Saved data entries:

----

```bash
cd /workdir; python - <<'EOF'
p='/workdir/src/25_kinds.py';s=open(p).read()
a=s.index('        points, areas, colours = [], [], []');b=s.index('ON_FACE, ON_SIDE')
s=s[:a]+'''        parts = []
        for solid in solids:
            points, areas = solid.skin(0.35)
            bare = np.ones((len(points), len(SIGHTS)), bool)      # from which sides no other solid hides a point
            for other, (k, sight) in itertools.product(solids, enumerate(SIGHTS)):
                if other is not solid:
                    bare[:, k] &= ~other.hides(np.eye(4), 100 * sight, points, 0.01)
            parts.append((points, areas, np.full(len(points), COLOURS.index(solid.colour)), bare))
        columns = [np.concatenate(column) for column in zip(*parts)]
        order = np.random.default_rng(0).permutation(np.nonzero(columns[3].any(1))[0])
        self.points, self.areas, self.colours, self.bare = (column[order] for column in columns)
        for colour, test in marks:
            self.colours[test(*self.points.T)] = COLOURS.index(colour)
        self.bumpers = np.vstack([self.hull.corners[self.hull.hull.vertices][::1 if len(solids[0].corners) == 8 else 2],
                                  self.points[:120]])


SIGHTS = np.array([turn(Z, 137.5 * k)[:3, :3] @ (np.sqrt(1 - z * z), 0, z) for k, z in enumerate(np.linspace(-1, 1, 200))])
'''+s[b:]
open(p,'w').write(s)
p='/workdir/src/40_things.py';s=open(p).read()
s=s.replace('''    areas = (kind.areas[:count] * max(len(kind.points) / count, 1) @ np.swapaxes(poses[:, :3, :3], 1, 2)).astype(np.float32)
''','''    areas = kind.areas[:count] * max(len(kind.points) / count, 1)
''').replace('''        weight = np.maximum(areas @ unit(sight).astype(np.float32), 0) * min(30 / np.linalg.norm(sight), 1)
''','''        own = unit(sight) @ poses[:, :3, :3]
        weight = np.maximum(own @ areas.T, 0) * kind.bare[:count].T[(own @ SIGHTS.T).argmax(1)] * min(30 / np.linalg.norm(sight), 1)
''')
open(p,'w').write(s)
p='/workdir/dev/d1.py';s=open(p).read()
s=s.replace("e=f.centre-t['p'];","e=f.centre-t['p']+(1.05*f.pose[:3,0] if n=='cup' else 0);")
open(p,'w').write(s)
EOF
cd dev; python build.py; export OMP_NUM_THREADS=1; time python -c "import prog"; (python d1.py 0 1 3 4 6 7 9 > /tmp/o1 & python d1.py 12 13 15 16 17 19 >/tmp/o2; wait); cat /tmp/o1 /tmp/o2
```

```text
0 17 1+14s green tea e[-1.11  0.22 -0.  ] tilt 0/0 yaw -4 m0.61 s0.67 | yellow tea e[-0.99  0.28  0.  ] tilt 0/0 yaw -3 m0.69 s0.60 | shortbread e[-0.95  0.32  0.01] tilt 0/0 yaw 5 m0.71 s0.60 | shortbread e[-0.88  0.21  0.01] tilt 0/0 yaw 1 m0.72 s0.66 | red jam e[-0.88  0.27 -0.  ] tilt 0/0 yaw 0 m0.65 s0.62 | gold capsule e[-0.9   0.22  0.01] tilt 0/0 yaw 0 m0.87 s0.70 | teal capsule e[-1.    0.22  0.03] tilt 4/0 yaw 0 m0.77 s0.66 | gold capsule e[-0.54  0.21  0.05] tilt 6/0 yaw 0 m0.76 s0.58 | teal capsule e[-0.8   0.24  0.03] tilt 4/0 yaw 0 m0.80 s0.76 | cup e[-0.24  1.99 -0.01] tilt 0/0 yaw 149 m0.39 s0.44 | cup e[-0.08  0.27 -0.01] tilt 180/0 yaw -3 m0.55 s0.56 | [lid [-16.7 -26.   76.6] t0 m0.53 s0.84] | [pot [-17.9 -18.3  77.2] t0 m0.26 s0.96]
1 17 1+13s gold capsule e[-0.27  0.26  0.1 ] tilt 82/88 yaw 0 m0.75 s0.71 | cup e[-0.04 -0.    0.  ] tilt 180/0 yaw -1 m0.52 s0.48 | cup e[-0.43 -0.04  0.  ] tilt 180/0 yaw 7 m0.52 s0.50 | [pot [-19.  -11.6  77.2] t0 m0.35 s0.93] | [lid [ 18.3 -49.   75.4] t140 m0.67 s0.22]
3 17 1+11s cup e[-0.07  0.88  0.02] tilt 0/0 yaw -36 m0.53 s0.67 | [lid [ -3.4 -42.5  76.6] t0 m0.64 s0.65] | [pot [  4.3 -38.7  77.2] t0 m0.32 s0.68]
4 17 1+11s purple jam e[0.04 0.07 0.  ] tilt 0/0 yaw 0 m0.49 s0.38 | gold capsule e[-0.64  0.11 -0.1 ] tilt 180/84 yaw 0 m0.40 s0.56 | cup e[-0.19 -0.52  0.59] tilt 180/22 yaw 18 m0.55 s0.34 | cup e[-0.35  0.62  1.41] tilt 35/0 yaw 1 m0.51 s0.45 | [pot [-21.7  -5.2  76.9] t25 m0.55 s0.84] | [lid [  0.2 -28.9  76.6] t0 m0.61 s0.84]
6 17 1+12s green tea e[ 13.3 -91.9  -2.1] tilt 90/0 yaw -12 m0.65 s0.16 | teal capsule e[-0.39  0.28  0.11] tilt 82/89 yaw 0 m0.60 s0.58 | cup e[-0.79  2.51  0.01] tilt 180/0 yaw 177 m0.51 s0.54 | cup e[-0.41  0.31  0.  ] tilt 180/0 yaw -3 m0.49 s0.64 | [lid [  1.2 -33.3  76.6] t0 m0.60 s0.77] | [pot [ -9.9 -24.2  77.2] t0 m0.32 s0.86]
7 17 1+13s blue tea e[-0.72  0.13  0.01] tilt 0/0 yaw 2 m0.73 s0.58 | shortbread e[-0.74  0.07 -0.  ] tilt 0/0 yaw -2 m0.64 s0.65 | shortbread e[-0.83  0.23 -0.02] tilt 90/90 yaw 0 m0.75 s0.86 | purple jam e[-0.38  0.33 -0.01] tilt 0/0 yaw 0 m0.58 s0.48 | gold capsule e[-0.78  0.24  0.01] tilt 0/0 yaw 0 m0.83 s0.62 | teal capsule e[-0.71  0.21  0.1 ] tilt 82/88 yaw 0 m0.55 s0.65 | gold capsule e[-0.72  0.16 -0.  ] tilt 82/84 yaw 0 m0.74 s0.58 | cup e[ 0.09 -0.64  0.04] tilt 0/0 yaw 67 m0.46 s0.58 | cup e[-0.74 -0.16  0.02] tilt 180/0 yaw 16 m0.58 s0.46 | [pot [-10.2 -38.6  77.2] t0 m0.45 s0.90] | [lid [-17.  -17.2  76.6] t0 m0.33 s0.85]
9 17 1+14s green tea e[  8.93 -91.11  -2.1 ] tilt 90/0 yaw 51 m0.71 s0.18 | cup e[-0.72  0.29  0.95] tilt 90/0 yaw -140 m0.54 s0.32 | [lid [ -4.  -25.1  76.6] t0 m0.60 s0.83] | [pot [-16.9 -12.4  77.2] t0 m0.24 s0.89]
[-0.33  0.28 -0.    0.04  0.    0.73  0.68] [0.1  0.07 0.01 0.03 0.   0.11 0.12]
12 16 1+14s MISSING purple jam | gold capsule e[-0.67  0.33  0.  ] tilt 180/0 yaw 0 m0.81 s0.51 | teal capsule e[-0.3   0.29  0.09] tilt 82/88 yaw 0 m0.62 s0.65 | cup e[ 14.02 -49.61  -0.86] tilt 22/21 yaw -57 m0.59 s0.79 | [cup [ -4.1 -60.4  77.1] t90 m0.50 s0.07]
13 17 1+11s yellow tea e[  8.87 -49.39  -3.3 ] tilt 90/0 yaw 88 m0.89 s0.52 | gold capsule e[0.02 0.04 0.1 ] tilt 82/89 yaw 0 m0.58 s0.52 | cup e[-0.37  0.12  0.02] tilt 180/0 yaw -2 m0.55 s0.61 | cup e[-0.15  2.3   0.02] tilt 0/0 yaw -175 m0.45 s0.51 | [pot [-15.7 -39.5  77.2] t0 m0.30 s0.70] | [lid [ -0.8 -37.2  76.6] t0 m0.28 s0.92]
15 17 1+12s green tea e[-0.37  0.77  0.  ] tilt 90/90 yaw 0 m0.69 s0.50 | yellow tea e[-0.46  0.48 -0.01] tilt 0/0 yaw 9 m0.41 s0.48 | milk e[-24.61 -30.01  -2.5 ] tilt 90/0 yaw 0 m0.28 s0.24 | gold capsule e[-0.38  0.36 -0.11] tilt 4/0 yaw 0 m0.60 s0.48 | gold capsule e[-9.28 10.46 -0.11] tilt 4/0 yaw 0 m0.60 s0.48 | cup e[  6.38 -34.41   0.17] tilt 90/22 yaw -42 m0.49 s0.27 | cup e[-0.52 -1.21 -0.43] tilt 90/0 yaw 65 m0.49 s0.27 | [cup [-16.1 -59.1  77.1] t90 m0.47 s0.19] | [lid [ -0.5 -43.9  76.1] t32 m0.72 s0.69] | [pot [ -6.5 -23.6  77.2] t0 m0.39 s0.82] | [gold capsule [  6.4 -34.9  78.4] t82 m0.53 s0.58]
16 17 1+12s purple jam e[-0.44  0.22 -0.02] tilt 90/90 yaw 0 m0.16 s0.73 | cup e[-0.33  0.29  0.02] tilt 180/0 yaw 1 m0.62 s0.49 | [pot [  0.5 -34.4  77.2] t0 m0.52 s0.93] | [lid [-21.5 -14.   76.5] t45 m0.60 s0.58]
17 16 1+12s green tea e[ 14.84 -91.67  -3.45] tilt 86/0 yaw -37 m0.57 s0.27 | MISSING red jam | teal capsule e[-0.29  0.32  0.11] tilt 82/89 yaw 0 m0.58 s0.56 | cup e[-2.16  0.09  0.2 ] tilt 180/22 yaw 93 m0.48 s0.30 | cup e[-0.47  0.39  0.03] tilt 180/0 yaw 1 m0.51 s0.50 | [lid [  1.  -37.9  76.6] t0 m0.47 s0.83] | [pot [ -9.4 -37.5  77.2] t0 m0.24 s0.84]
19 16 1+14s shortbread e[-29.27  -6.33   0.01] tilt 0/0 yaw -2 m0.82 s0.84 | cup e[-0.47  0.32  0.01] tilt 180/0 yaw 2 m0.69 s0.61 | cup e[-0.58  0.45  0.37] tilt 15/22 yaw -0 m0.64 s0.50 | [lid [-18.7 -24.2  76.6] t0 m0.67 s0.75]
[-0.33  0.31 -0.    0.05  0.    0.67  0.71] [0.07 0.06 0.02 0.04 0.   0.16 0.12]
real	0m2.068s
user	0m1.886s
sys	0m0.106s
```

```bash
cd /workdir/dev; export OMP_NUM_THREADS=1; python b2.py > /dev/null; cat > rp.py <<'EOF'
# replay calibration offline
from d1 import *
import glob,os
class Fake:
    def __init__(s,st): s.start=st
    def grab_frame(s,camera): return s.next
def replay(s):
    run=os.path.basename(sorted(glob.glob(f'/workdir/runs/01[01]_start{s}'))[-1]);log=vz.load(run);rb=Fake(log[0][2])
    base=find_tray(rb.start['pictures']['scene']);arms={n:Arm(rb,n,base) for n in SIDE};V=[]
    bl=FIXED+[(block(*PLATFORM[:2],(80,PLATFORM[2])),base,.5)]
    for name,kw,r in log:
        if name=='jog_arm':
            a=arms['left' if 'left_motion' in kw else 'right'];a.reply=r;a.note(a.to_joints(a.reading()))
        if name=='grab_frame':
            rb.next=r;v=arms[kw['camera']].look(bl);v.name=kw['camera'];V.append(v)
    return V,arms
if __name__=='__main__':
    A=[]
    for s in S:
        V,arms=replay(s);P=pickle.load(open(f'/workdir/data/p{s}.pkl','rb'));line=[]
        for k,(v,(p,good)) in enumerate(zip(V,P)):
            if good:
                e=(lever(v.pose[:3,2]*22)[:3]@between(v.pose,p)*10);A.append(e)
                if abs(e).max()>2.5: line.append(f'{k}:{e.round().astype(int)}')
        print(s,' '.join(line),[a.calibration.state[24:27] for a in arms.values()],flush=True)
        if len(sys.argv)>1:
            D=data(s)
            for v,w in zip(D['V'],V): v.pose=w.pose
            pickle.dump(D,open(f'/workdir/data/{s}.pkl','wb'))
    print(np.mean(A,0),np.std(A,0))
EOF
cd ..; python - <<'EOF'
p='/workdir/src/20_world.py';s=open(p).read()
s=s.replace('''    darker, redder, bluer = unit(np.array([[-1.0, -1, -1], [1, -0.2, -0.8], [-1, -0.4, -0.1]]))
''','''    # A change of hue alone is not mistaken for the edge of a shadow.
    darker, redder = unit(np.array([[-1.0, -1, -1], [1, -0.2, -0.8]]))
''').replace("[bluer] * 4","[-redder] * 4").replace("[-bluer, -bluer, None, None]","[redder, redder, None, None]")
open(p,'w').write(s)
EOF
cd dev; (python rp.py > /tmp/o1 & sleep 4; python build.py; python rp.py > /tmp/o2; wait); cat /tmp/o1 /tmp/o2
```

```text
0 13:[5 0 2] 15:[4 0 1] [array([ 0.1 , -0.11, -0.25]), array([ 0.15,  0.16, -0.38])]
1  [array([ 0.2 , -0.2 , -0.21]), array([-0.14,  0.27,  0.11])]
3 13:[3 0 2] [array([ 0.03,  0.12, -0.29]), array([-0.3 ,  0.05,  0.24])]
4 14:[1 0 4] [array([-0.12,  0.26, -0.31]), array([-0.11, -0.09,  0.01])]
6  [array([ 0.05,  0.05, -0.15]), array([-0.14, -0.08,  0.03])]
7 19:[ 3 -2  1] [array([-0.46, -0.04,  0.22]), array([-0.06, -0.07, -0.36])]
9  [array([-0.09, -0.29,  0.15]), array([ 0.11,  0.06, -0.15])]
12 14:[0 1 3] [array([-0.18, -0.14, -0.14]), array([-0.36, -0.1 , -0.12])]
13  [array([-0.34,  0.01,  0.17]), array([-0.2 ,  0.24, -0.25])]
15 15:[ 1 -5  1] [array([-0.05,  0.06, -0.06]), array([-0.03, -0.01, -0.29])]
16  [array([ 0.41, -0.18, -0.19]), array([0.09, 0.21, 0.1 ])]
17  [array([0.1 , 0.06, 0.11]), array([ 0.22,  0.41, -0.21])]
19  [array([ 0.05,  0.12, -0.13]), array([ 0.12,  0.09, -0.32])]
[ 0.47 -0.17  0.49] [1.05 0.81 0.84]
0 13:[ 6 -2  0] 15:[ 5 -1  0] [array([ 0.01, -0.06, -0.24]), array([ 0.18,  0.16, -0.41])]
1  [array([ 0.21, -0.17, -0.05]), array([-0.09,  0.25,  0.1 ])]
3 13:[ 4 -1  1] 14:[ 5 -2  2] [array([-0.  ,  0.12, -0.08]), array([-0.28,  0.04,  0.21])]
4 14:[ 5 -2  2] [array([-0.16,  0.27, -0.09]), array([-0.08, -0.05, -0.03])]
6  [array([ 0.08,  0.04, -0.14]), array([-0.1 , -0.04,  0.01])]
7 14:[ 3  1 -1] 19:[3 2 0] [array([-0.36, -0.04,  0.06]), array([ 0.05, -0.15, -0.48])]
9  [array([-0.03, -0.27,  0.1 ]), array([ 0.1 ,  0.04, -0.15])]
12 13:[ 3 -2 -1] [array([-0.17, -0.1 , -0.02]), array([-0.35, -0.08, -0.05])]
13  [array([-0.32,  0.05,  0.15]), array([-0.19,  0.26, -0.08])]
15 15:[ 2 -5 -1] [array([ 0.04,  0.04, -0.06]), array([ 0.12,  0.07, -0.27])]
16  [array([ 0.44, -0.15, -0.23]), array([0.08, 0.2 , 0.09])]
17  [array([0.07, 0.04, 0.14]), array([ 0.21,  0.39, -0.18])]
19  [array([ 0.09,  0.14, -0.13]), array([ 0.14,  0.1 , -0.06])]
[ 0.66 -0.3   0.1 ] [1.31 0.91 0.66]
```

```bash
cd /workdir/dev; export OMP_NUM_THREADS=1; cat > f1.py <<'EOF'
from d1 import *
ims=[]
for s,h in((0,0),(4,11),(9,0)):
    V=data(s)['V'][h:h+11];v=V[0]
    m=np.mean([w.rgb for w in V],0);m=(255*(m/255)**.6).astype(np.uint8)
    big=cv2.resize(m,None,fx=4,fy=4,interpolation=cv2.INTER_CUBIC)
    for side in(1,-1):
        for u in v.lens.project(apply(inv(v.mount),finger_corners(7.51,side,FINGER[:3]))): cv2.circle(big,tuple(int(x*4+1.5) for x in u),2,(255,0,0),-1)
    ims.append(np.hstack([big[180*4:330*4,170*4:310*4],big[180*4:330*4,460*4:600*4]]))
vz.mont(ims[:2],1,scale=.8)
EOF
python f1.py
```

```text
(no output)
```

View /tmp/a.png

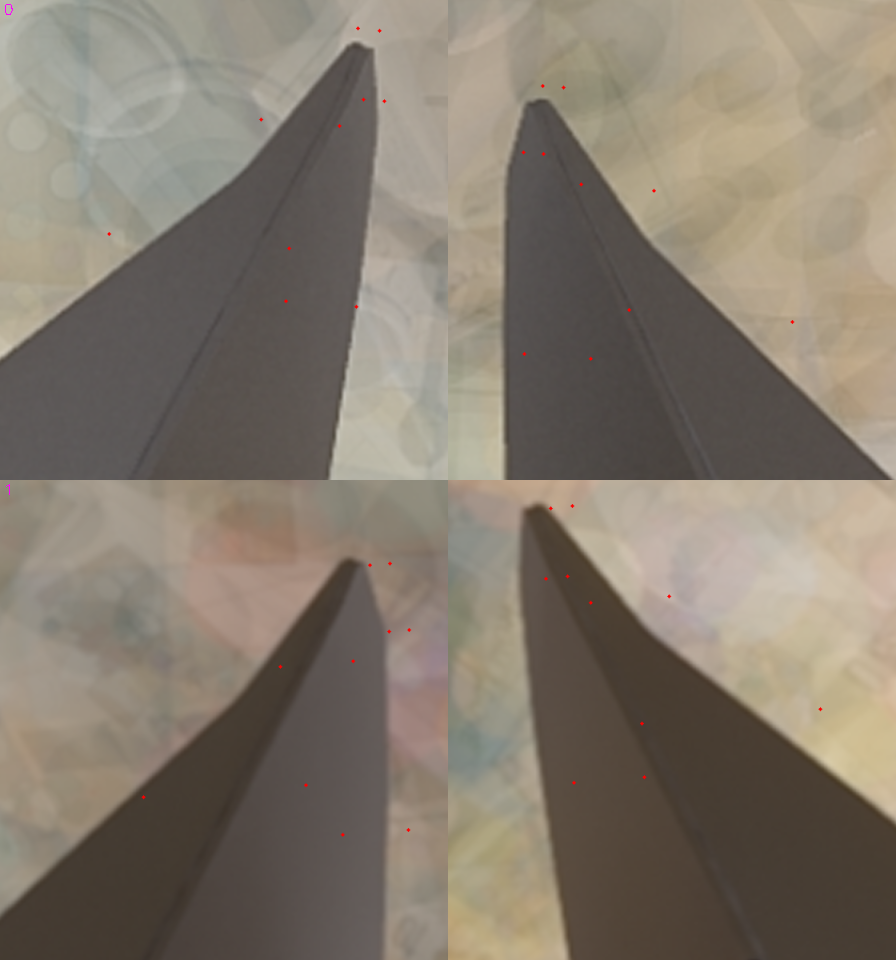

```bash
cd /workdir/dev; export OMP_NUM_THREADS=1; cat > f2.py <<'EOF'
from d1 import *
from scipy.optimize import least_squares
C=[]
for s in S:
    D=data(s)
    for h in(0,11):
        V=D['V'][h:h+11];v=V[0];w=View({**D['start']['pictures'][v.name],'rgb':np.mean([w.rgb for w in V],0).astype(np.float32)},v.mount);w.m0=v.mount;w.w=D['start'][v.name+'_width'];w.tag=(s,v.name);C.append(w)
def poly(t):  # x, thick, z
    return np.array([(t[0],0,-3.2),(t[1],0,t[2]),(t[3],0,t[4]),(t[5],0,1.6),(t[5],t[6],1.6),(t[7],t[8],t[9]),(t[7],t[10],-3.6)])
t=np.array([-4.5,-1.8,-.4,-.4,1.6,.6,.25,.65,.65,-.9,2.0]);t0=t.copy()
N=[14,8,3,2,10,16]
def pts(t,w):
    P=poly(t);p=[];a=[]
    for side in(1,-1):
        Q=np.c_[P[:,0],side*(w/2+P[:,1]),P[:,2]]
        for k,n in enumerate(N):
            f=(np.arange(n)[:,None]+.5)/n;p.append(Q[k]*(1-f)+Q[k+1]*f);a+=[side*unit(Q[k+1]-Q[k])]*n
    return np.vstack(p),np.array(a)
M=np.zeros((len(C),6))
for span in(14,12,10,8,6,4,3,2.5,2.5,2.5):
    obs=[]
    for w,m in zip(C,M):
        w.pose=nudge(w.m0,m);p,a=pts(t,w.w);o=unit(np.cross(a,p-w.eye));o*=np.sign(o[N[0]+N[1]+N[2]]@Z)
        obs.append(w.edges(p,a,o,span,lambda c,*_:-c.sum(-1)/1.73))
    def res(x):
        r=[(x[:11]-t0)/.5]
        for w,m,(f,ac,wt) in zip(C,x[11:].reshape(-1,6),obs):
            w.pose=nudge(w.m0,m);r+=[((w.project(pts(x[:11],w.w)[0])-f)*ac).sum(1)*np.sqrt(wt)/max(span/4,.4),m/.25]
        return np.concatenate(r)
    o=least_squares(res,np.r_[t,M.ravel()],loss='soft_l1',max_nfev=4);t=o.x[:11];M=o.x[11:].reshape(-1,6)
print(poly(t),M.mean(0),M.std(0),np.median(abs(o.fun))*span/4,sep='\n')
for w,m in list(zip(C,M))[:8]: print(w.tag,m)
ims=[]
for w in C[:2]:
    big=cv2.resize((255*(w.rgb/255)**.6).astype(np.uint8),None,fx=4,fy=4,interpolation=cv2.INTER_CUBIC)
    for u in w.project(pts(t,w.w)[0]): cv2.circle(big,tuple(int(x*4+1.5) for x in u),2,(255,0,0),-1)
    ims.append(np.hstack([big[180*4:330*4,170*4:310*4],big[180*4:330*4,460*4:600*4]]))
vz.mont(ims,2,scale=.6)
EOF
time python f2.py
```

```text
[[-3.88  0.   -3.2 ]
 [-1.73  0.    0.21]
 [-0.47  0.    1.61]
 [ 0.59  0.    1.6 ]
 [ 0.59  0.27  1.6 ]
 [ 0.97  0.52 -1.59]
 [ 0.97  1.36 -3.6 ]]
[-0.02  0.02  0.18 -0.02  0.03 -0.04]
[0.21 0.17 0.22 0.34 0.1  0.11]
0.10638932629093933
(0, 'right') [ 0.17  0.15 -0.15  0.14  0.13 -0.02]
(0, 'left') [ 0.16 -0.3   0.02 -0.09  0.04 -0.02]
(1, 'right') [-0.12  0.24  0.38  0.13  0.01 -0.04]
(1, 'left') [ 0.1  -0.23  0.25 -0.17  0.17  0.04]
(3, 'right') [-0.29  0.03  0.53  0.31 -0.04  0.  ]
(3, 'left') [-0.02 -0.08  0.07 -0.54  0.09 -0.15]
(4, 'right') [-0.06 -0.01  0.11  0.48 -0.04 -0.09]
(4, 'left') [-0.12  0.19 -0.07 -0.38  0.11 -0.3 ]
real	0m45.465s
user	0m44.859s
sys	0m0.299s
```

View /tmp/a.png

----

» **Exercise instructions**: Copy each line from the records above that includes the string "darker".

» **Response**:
s=s.replace('''    darker, redder, bluer = unit(np.array([[-1.0, -1, -1], [1, -0.2, -0.8], [-1, -0.4, -0.1]]))
    darker, redder = unit(np.array([[-1.0, -1, -1], [1, -0.2, -0.8]]))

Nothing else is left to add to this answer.